Song-by-song it goes like this, all from
‘Forever Changes’ (recorded from 11th August 1967 on)
except where specified:
“Live And Let Live” Mike, guitarist with white dreads and a big white Gibson unspools the solo as Arthur finger-snipes gun-shots at the audience, close proximity only emphasising its strangeness, an everlasting first
“Alone Again Or” Arthur plays crystalline white guitar break, no Tijuana horns, but still hauntingly surreal… covered by others as diverse as the Damned and UFO, yet this remains the definitive take
“Andmoreagain” Wistful whimsy, the first album had a track called “And More”, this is the sequel, now a guitarist with check tie, glasses and a big red Rickenbacker shivers and ripples out all those precise nuances
“Bummer In The Summer” Garage Folk-Rock, with Arthur dropping into a frenzied knee-crouch for the charged riff-rhythmic Bo Diddley middle-eight bridge sequence
“Old Man” Originally a Bryan Maclean song and vocal (he died of a heart-attack 25th December 1998), so Arthur uses a music-stand to read the evocatively mystic lyrics
“Orange Skies” (from ‘Da Capo’) Arthur’s shimmering red maracas punctuate its acid-baked fluidity, you wonder where such ectoplasmic other-world sound-images come from, and to reside in what sort of mind?
“A House Is Not A Motel” Dazed guitars and blood-soaked imagery, Arthur punches out the ‘you can call my name’ with white tambourine, Mike’s solo is piercingly expressive
“Signed DC” (from ‘Love’) A drug-song that still hurts, an incorrigibly strange epistle of explicit addiction, losing elements of its acoustic fragility live, but compensating with Arthur’s razor-edged wailing harmonica. The ‘DC’ is usually taken to refer to early-Love drummer Don Conka, but an elsewhere Arthurly quote credits the ‘District of Columbia’

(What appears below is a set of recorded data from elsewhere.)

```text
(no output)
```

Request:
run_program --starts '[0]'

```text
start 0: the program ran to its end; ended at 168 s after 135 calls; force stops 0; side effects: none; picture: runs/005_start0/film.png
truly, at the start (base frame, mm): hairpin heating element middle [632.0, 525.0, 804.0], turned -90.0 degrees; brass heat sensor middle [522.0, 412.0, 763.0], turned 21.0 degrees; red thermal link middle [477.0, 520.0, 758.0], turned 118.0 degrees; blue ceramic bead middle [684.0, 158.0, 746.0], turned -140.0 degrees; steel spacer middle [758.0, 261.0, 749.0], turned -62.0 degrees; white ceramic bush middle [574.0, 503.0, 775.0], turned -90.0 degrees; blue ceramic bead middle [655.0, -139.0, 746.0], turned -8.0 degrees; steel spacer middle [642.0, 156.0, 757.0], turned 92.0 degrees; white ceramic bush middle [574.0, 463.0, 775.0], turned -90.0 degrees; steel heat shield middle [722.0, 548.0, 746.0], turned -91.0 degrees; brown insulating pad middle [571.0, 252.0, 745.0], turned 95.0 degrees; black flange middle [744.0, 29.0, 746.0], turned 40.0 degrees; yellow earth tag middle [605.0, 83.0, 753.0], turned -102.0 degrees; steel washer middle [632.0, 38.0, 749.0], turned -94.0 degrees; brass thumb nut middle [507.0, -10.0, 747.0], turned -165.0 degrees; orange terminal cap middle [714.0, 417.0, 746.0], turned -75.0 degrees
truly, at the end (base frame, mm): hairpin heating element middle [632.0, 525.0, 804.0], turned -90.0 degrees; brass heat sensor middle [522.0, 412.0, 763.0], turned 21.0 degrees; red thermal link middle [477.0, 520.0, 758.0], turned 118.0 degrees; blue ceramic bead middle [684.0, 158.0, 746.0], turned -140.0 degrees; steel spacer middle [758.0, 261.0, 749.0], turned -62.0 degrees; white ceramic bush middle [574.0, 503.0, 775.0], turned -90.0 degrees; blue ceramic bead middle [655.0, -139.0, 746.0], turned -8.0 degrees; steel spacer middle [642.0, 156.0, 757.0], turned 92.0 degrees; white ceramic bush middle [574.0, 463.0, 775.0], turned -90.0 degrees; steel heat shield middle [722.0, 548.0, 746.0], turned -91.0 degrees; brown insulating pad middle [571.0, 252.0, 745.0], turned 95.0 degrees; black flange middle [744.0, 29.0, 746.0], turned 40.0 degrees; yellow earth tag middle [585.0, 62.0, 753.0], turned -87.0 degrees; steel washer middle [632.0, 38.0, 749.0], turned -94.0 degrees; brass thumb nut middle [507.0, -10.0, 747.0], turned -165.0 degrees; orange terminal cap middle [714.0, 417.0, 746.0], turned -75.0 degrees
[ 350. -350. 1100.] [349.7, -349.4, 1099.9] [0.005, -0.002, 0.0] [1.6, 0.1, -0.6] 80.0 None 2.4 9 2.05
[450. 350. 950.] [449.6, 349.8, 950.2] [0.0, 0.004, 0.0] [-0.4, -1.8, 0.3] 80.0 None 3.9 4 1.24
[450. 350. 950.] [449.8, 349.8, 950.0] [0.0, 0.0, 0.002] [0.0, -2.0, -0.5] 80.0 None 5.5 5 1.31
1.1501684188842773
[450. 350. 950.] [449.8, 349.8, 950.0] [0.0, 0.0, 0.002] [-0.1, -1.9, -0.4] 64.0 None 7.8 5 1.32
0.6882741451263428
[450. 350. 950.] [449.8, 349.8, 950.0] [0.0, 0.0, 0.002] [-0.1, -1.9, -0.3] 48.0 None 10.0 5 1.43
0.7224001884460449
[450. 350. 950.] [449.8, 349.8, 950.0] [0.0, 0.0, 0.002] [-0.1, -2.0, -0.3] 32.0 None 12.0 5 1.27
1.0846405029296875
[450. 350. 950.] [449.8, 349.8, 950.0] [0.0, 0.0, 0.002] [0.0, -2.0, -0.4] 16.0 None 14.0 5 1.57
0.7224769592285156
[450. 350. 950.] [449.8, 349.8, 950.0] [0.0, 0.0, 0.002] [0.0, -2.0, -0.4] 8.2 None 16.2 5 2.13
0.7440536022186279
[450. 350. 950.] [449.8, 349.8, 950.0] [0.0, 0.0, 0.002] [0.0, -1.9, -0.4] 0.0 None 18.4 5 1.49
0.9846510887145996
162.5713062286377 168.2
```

“My Flash On You” (from ‘Love’) A molten, Byrds/Stones energy-blast that’s sharp and acid-punk short
“Your Mind And We Belong Together” (1968 single, now part of the expanded ‘Forever Changes’) It took 44 takes to perfect this single, tonight it’s full time-change jump-cut collage and harmonies are recreated in 3:30 minutes of compressed liquidity
“The Red Telephone” A skewed stand-out in a set of stand-outs, acting out the ‘I don’t know if the 3rd or the 4th or if the 5th is to fix’ line with a hypodermic mime, lifting his shades for the ‘look in my eyes’ lines, inhabiting an exultation close to fear, from moribund despair and social paranoia to surreal ecstasy – this, remember, comes from the time of nightly-TV Vietnam-atrocity with nuclear annihilation a button-push away, as the chanted ‘they’re locking them up today’ refrain delivers its appropriately dark menace
“Message To Pretty” (from ‘Love’) ‘As unprofessional as this might seem – wrong song’ he comments, sounds right to me, volume, flaring colour, movement, catching light and electric sparks...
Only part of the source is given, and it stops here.